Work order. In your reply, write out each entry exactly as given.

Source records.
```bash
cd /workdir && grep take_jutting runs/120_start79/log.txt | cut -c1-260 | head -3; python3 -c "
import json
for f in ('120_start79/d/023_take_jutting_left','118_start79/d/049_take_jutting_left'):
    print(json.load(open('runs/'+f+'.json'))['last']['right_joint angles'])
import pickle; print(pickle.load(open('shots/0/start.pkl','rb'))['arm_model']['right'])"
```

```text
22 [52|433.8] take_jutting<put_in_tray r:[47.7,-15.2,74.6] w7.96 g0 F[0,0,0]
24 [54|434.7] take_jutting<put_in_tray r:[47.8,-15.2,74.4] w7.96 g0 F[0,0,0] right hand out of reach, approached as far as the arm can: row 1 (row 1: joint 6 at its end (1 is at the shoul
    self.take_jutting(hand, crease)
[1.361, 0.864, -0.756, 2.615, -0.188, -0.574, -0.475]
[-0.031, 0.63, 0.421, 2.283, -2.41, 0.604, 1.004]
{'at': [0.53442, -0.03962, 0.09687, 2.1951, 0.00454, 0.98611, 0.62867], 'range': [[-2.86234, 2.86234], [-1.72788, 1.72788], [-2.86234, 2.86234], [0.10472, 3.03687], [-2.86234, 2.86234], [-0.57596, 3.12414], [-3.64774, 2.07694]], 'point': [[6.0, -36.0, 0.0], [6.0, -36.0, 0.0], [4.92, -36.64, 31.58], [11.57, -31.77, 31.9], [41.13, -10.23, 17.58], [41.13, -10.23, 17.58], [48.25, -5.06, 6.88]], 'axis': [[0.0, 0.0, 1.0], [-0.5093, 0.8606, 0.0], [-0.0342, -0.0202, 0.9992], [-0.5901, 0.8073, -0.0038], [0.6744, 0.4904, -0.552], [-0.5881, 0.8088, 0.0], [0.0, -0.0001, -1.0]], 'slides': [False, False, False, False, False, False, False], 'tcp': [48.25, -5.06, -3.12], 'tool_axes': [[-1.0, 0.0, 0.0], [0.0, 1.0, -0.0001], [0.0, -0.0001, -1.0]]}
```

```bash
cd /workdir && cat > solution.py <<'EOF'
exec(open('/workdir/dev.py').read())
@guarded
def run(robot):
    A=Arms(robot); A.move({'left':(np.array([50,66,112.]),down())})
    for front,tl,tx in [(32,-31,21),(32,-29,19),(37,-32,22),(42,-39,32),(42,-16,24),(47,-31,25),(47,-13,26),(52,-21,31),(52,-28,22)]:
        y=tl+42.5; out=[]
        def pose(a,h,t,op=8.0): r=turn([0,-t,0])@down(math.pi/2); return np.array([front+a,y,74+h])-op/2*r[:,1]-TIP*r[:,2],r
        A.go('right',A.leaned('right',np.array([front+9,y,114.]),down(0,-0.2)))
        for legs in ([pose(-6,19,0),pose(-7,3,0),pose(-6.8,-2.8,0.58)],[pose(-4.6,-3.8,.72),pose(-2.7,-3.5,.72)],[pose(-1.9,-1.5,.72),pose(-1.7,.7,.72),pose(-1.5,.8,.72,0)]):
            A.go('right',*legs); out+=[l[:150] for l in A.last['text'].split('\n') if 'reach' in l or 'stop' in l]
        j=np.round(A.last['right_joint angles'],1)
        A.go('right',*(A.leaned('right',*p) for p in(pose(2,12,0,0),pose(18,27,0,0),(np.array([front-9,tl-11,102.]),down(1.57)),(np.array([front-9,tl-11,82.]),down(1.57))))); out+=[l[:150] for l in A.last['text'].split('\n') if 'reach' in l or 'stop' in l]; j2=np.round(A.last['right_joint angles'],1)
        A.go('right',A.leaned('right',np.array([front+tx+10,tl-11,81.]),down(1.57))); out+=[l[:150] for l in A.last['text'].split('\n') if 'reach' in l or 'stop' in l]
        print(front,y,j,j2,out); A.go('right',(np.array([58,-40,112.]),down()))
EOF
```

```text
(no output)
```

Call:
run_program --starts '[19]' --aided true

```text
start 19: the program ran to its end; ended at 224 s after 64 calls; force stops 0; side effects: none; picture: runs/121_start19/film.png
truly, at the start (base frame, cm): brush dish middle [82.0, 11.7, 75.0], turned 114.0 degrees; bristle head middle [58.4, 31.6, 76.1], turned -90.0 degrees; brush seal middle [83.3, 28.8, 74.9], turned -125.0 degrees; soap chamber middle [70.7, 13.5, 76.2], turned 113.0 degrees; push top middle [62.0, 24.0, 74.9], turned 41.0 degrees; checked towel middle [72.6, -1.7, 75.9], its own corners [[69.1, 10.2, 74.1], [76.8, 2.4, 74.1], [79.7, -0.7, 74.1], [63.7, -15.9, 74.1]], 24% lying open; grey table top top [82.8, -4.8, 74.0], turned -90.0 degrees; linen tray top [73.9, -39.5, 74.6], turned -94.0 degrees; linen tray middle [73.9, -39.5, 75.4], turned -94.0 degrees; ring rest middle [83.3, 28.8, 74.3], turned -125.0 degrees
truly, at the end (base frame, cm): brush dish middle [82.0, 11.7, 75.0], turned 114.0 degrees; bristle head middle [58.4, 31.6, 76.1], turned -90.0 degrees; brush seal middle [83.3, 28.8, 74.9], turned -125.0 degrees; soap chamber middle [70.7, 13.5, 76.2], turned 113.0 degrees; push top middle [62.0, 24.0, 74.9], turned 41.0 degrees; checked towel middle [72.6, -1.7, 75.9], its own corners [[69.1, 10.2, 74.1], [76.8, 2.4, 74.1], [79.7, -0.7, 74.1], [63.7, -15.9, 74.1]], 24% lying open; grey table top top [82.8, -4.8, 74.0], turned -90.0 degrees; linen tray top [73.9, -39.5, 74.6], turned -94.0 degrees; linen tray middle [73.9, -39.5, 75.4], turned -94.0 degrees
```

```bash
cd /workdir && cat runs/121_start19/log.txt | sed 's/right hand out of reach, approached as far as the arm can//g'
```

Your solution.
```bash
cd /workdir && grep take_jutting runs/120_start79/log.txt | cut -c1-260 | head -3; python3 -c "
import json
for f in ('120_start79/d/023_take_jutting_left','118_start79/d/049_take_jutting_left'):
    print(json.load(open('runs/'+f+'.json'))['last']['right_joint angles'])
import pickle; print(pickle.load(open('shots/0/start.pkl','rb'))['arm_model']['right'])"
```

```text
22 [52|433.8] take_jutting<put_in_tray r:[47.7,-15.2,74.6] w7.96 g0 F[0,0,0]
24 [54|434.7] take_jutting<put_in_tray r:[47.8,-15.2,74.4] w7.96 g0 F[0,0,0] right hand out of reach, approached as far as the arm can: row 1 (row 1: joint 6 at its end (1 is at the shoul
    self.take_jutting(hand, crease)
[1.361, 0.864, -0.756, 2.615, -0.188, -0.574, -0.475]
[-0.031, 0.63, 0.421, 2.283, -2.41, 0.604, 1.004]
{'at': [0.53442, -0.03962, 0.09687, 2.1951, 0.00454, 0.98611, 0.62867], 'range': [[-2.86234, 2.86234], [-1.72788, 1.72788], [-2.86234, 2.86234], [0.10472, 3.03687], [-2.86234, 2.86234], [-0.57596, 3.12414], [-3.64774, 2.07694]], 'point': [[6.0, -36.0, 0.0], [6.0, -36.0, 0.0], [4.92, -36.64, 31.58], [11.57, -31.77, 31.9], [41.13, -10.23, 17.58], [41.13, -10.23, 17.58], [48.25, -5.06, 6.88]], 'axis': [[0.0, 0.0, 1.0], [-0.5093, 0.8606, 0.0], [-0.0342, -0.0202, 0.9992], [-0.5901, 0.8073, -0.0038], [0.6744, 0.4904, -0.552], [-0.5881, 0.8088, 0.0], [0.0, -0.0001, -1.0]], 'slides': [False, False, False, False, False, False, False], 'tcp': [48.25, -5.06, -3.12], 'tool_axes': [[-1.0, 0.0, 0.0], [0.0, 1.0, -0.0001], [0.0, -0.0001, -1.0]]}
```

```bash
cd /workdir && cat > solution.py <<'EOF'
exec(open('/workdir/dev.py').read())
@guarded
def run(robot):
    A=Arms(robot); A.move({'left':(np.array([50,66,112.]),down())})
    for front,tl,tx in [(32,-31,21),(32,-29,19),(37,-32,22),(42,-39,32),(42,-16,24),(47,-31,25),(47,-13,26),(52,-21,31),(52,-28,22)]:
        y=tl+42.5; out=[]
        def pose(a,h,t,op=8.0): r=turn([0,-t,0])@down(math.pi/2); return np.array([front+a,y,74+h])-op/2*r[:,1]-TIP*r[:,2],r
        A.go('right',A.leaned('right',np.array([front+9,y,114.]),down(0,-0.2)))
        for legs in ([pose(-6,19,0),pose(-7,3,0),pose(-6.8,-2.8,0.58)],[pose(-4.6,-3.8,.72),pose(-2.7,-3.5,.72)],[pose(-1.9,-1.5,.72),pose(-1.7,.7,.72),pose(-1.5,.8,.72,0)]):
            A.go('right',*legs); out+=[l[:150] for l in A.last['text'].split('\n') if 'reach' in l or 'stop' in l]
        j=np.round(A.last['right_joint angles'],1)
        A.go('right',*(A.leaned('right',*p) for p in(pose(2,12,0,0),pose(18,27,0,0),(np.array([front-9,tl-11,102.]),down(1.57)),(np.array([front-9,tl-11,82.]),down(1.57))))); out+=[l[:150] for l in A.last['text'].split('\n') if 'reach' in l or 'stop' in l]; j2=np.round(A.last['right_joint angles'],1)
        A.go('right',A.leaned('right',np.array([front+tx+10,tl-11,81.]),down(1.57))); out+=[l[:150] for l in A.last['text'].split('\n') if 'reach' in l or 'stop' in l]
        print(front,y,j,j2,out); A.go('right',(np.array([58,-40,112.]),down()))
EOF
```

```text
(no output)
```

Call:
run_program --starts '[19]' --aided true

```text
start 19: the program ran to its end; ended at 224 s after 64 calls; force stops 0; side effects: none; picture: runs/121_start19/film.png
truly, at the start (base frame, cm): brush dish middle [82.0, 11.7, 75.0], turned 114.0 degrees; bristle head middle [58.4, 31.6, 76.1], turned -90.0 degrees; brush seal middle [83.3, 28.8, 74.9], turned -125.0 degrees; soap chamber middle [70.7, 13.5, 76.2], turned 113.0 degrees; push top middle [62.0, 24.0, 74.9], turned 41.0 degrees; checked towel middle [72.6, -1.7, 75.9], its own corners [[69.1, 10.2, 74.1], [76.8, 2.4, 74.1], [79.7, -0.7, 74.1], [63.7, -15.9, 74.1]], 24% lying open; grey table top top [82.8, -4.8, 74.0], turned -90.0 degrees; linen tray top [73.9, -39.5, 74.6], turned -94.0 degrees; linen tray middle [73.9, -39.5, 75.4], turned -94.0 degrees; ring rest middle [83.3, 28.8, 74.3], turned -125.0 degrees
truly, at the end (base frame, cm): brush dish middle [82.0, 11.7, 75.0], turned 114.0 degrees; bristle head middle [58.4, 31.6, 76.1], turned -90.0 degrees; brush seal middle [83.3, 28.8, 74.9], turned -125.0 degrees; soap chamber middle [70.7, 13.5, 76.2], turned 113.0 degrees; push top middle [62.0, 24.0, 74.9], turned 41.0 degrees; checked towel middle [72.6, -1.7, 75.9], its own corners [[69.1, 10.2, 74.1], [76.8, 2.4, 74.1], [79.7, -0.7, 74.1], [63.7, -15.9, 74.1]], 24% lying open; grey table top top [82.8, -4.8, 74.0], turned -90.0 degrees; linen tray top [73.9, -39.5, 74.6], turned -94.0 degrees; linen tray middle [73.9, -39.5, 75.4], turned -94.0 degrees
```

```bash
cd /workdir && cat runs/121_start19/log.txt | sed 's/right hand out of reach, approached as far as the arm can//g'
```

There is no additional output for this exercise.